Rafael Santarém, 38 anos, um dos sócios-proprietários da loja desde 2016, relembra as muitas histórias que permeavam as prateleiras de um estabelecimento ao outro quando começou no ramo, há mais de uma década, ainda como auxiliar de serviços gerais. Formado na rede pública da região Norte da cidade, o mundo das letras e dos livros estava distante de seu cotidiano até ser admitido na Ouvidor em um período escolar, o de maior fluxo do ramo.
A intensa comercialização, que ia de dezembro ao primeiro trimestre do ano seguinte, durante décadas garantiu o orçamento de muitos sebos e livrarias de rua na cidade. Foi assim nos tempos áureos de Ademir, em Venda Nova, e também de seu Amadeu, no coração da cidade. A Agência de Livros é uma das poucas que têm conseguido manter a compra, venda e troca de livros didáticos com os pais.
A Ouvidor do Floresta conta com as vendas de usados na Estante Virtual e, recentemente, passou a integrar o catálogo da rede Magazine Luiza, mas apenas com livros novos. Também recebe pedidos pelo WhatsApp, enquanto a página do Instagram fica a cargo da divulgação, já que “ter muitas plataformas de venda torna o trabalho difícil. Se você vende em uma, precisa dar baixa em todas”, explica Rafael. É no contato com a rua que livros de primeira, segunda e variadas mãos se misturam, e a magia do livreiro aparece.
O comércio de bairro traz novas dinâmicas para o trabalho. Além de incluírem alguns itens de papelaria e xerox para atrair clientes, a proximidade com outros comerciantes e moradores faz da Agência de Livros um espaço de encontro. “No Centro, era todo mundo por si”, conta Daniel. “Hoje, a gente tem conseguido expandir [o catálogo] para literatura estrangeira, religiosa, livros técnicos, de culinária e autoajuda, que são os mais procurados”, complementa.

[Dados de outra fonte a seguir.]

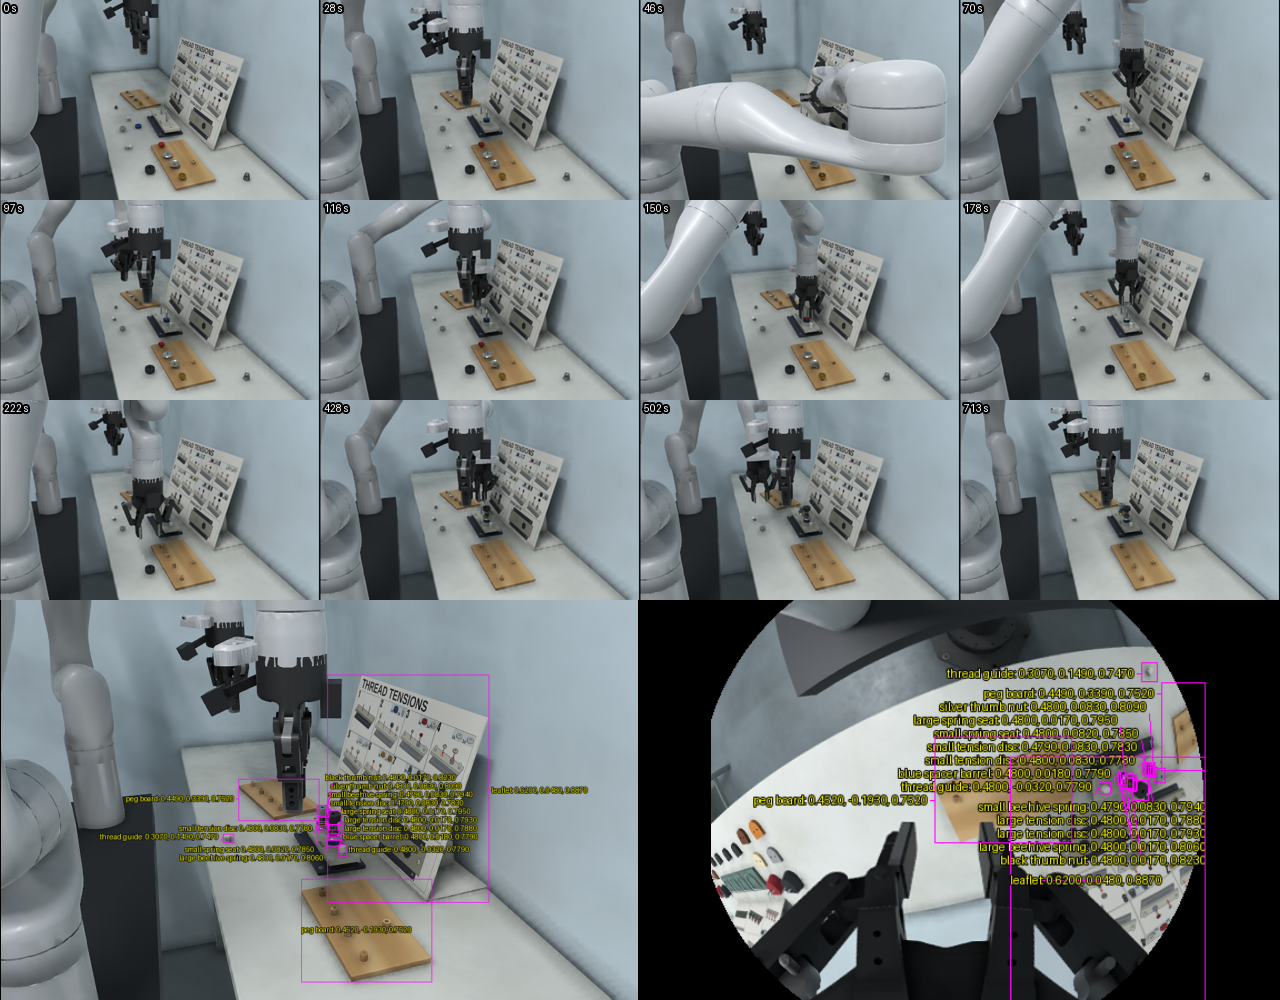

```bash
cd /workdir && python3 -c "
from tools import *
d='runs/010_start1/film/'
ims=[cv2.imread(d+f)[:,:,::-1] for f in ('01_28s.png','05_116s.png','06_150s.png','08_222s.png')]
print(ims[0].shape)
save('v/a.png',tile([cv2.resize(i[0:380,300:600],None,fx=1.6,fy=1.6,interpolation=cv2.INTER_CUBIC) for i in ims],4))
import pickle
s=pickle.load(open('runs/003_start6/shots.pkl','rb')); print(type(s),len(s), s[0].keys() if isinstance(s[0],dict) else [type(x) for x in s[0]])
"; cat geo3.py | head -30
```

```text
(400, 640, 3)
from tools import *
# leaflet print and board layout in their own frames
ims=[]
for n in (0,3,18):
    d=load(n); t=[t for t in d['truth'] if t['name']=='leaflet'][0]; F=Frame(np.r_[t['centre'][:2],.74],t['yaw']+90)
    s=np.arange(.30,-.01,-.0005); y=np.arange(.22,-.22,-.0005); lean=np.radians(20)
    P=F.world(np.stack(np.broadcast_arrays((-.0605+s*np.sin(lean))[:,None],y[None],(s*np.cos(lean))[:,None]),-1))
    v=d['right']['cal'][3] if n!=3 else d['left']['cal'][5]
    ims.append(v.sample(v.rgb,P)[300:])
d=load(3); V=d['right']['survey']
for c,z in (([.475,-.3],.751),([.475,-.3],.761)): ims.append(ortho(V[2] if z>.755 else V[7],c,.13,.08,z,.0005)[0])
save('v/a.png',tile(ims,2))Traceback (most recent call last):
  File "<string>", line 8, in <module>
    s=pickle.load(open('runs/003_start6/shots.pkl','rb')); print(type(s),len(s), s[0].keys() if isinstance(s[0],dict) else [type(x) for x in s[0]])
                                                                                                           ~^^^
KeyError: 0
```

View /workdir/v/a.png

Para exibição na loja, livros novos e em bom estado de conservação são priorizados. Os mais antigos e raros ficam guardados no acervo de cerca de 40 mil livros em Sabará, Região Metropolitana de BH, cujas visitas são realizadas por meio de agendamento.
Livreiro ou empreendedor?
A nomenclatura não é unânime, e divide opiniões. Os olhos dos mais antigos, como Ademir e Rafael, brilham quando são chamados de “livreiros”. Já os mais jovens, como Daniel, investem no estudo do empreendedorismo com o objetivo de criar e reciclar estratégias para manter o mercado dos livros vivo, principalmente na era digital.
Entre as diversas possibilidades, peço a cada um que indique um livro.
Daniel me leva à seção de “literatura nacional”, a menos procurada da loja, e indica alguns clássicos, como “O Ateneu”, de Raul Pompéia, e “O Clube dos Anjos”, de Luis Fernando Veríssimo. Mas diz que, normalmente, prefere deixar o cliente à vontade, sem direcionar tanto.
Rafael também gosta de saber o estilo do cliente, o que não o impede de dar seus pitacos de leitura. “Vidas secas”, de Graciliano Ramos, é um dos que mais o impactou entre os lidos recentemente. Ao lado, mostra os que mais têm saída, e suas repercussões, como Manoel de Barros, para quem gosta de poesia, e Conceição Evaristo, sobre temas da negritude.
Para Ademir, depende muito do estado de espírito, e não é só o de quem compra. Na primeira vez em que estive no sebo, em 2013, sem muita conversa indicou “História do pensamento econômico”, de E. K. Hunt e Howard J. Sherman, livro que, em sua opinião, “todo mundo tem que ler”. Por isso mesmo, guarda um número significativo de exemplares, que presenteia a todo universitário que passa por ali. Dessa vez, me deu “A Rua das Ilusões Perdidas”, de John Steinbeck, um de seus (muitos) autores preferidos.